Summoned from his medical practice in China by a bevy of anxious aunts, Alain Roig returns to his Catalan hometown to discover he has been nominated by family members with vested interests in the ancestral property to prevent an impending marriage between his cold, ascetic cousin Xavier and Madeleine, a quiet, introspective village girl of unusual beauty. As Alain seeks to understand his cousin's complex motivations for wooing the unhappy girl, he is slowly drawn into Xavier's dark crisis of faith, the well-worn pattern of the sleepy Catalan days and the tight circle of village gossip that surrounds Madeleine.

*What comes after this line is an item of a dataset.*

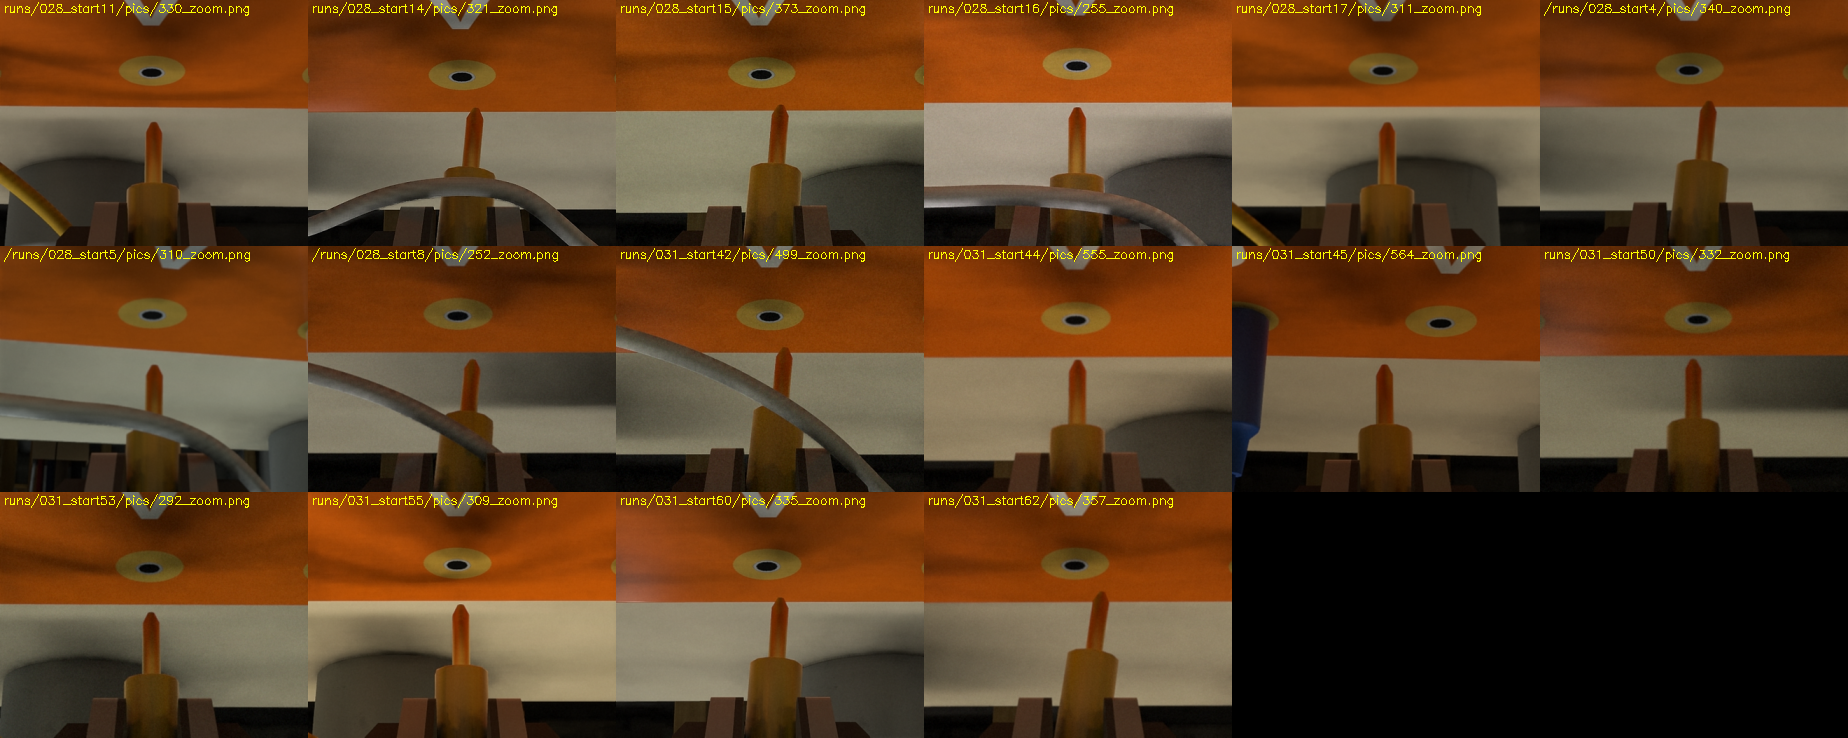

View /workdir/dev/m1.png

Throughout, Patrick O'Brian's slow, seductive narrative lures the reader into the landscapes, rhythms and passions of Catalonia, while his subtle, insightful characterisation paints a psychological portrait of a unique way of life and two very different men - one generous and impulsive, the other desperate to revive in his soul the dying flames of affection which he senses could be his salvation.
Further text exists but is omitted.